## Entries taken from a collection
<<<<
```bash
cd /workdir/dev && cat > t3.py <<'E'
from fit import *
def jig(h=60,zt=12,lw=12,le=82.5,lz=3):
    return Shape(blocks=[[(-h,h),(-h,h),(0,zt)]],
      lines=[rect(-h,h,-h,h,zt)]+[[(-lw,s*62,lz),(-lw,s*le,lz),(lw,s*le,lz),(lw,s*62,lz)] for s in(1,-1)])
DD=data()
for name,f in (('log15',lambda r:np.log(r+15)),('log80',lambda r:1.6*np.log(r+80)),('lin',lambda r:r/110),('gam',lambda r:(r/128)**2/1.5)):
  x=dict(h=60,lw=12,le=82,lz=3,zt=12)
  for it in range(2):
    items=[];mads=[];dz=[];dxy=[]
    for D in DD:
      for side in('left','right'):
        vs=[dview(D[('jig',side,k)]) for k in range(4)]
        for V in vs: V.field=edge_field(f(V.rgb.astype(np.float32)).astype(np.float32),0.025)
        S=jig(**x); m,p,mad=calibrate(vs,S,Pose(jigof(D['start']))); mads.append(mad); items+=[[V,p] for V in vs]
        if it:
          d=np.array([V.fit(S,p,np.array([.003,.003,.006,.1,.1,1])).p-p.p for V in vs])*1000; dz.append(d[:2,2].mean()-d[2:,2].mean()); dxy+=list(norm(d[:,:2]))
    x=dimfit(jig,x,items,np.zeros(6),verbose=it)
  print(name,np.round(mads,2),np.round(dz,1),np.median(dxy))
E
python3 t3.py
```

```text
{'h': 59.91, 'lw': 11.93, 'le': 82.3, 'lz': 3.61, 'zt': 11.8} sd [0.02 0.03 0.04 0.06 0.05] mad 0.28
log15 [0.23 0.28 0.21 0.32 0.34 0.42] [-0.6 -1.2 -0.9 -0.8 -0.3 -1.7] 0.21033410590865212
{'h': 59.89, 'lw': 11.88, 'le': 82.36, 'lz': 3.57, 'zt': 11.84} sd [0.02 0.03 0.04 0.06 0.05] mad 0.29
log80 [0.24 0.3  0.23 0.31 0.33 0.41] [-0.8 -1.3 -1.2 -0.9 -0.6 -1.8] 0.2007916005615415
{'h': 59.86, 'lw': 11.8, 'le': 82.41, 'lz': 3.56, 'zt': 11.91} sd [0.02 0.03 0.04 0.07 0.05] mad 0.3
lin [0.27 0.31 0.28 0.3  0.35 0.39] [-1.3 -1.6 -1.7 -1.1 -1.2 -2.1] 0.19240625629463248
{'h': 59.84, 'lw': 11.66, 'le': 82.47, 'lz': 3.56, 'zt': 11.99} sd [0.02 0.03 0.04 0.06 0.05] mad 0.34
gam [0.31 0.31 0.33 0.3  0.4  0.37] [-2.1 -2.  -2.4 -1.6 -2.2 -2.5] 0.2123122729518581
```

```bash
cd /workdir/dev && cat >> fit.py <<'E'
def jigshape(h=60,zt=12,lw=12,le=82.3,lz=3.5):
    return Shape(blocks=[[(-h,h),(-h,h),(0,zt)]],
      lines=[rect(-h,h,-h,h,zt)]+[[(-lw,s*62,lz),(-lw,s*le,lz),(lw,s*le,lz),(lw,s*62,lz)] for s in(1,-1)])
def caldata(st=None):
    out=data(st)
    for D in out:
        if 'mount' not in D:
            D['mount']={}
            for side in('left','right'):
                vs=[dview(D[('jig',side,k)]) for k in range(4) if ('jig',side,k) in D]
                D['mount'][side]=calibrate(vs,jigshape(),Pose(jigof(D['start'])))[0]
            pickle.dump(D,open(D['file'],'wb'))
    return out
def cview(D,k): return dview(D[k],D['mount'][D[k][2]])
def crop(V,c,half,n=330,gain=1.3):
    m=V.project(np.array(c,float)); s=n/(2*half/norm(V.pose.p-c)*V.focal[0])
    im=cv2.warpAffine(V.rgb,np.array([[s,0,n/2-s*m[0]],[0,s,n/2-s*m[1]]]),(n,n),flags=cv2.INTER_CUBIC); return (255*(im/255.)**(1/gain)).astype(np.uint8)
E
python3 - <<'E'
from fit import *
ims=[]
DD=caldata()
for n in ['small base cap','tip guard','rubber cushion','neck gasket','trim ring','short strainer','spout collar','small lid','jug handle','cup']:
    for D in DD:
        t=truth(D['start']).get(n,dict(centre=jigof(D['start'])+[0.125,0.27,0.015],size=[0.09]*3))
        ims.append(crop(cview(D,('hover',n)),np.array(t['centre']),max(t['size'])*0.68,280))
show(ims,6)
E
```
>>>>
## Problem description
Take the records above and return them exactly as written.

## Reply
```bash
cd /workdir/dev && cat > t3.py <<'E'
from fit import *
def jig(h=60,zt=12,lw=12,le=82.5,lz=3):
    return Shape(blocks=[[(-h,h),(-h,h),(0,zt)]],
      lines=[rect(-h,h,-h,h,zt)]+[[(-lw,s*62,lz),(-lw,s*le,lz),(lw,s*le,lz),(lw,s*62,lz)] for s in(1,-1)])
DD=data()
for name,f in (('log15',lambda r:np.log(r+15)),('log80',lambda r:1.6*np.log(r+80)),('lin',lambda r:r/110),('gam',lambda r:(r/128)**2/1.5)):
  x=dict(h=60,lw=12,le=82,lz=3,zt=12)
  for it in range(2):
    items=[];mads=[];dz=[];dxy=[]
    for D in DD:
      for side in('left','right'):
        vs=[dview(D[('jig',side,k)]) for k in range(4)]
        for V in vs: V.field=edge_field(f(V.rgb.astype(np.float32)).astype(np.float32),0.025)
        S=jig(**x); m,p,mad=calibrate(vs,S,Pose(jigof(D['start']))); mads.append(mad); items+=[[V,p] for V in vs]
        if it:
          d=np.array([V.fit(S,p,np.array([.003,.003,.006,.1,.1,1])).p-p.p for V in vs])*1000; dz.append(d[:2,2].mean()-d[2:,2].mean()); dxy+=list(norm(d[:,:2]))
    x=dimfit(jig,x,items,np.zeros(6),verbose=it)
  print(name,np.round(mads,2),np.round(dz,1),np.median(dxy))
E
python3 t3.py
```

```text
{'h': 59.91, 'lw': 11.93, 'le': 82.3, 'lz': 3.61, 'zt': 11.8} sd [0.02 0.03 0.04 0.06 0.05] mad 0.28
log15 [0.23 0.28 0.21 0.32 0.34 0.42] [-0.6 -1.2 -0.9 -0.8 -0.3 -1.7] 0.21033410590865212
{'h': 59.89, 'lw': 11.88, 'le': 82.36, 'lz': 3.57, 'zt': 11.84} sd [0.02 0.03 0.04 0.06 0.05] mad 0.29
log80 [0.24 0.3  0.23 0.31 0.33 0.41] [-0.8 -1.3 -1.2 -0.9 -0.6 -1.8] 0.2007916005615415
{'h': 59.86, 'lw': 11.8, 'le': 82.41, 'lz': 3.56, 'zt': 11.91} sd [0.02 0.03 0.04 0.07 0.05] mad 0.3
lin [0.27 0.31 0.28 0.3  0.35 0.39] [-1.3 -1.6 -1.7 -1.1 -1.2 -2.1] 0.19240625629463248
{'h': 59.84, 'lw': 11.66, 'le': 82.47, 'lz': 3.56, 'zt': 11.99} sd [0.02 0.03 0.04 0.06 0.05] mad 0.34
gam [0.31 0.31 0.33 0.3  0.4  0.37] [-2.1 -2.  -2.4 -1.6 -2.2 -2.5] 0.2123122729518581
```

```bash
cd /workdir/dev && cat >> fit.py <<'E'
def jigshape(h=60,zt=12,lw=12,le=82.3,lz=3.5):
    return Shape(blocks=[[(-h,h),(-h,h),(0,zt)]],
      lines=[rect(-h,h,-h,h,zt)]+[[(-lw,s*62,lz),(-lw,s*le,lz),(lw,s*le,lz),(lw,s*62,lz)] for s in(1,-1)])
def caldata(st=None):
    out=data(st)
    for D in out:
        if 'mount' not in D:
            D['mount']={}
            for side in('left','right'):
                vs=[dview(D[('jig',side,k)]) for k in range(4) if ('jig',side,k) in D]
                D['mount'][side]=calibrate(vs,jigshape(),Pose(jigof(D['start'])))[0]
            pickle.dump(D,open(D['file'],'wb'))
    return out
def cview(D,k): return dview(D[k],D['mount'][D[k][2]])
def crop(V,c,half,n=330,gain=1.3):
    m=V.project(np.array(c,float)); s=n/(2*half/norm(V.pose.p-c)*V.focal[0])
    im=cv2.warpAffine(V.rgb,np.array([[s,0,n/2-s*m[0]],[0,s,n/2-s*m[1]]]),(n,n),flags=cv2.INTER_CUBIC); return (255*(im/255.)**(1/gain)).astype(np.uint8)
E
python3 - <<'E'
from fit import *
ims=[]
DD=caldata()
for n in ['small base cap','tip guard','rubber cushion','neck gasket','trim ring','short strainer','spout collar','small lid','jug handle','cup']:
    for D in DD:
        t=truth(D['start']).get(n,dict(centre=jigof(D['start'])+[0.125,0.27,0.015],size=[0.09]*3))
        ims.append(crop(cview(D,('hover',n)),np.array(t['centre']),max(t['size'])*0.68,280))
show(ims,6)
E
```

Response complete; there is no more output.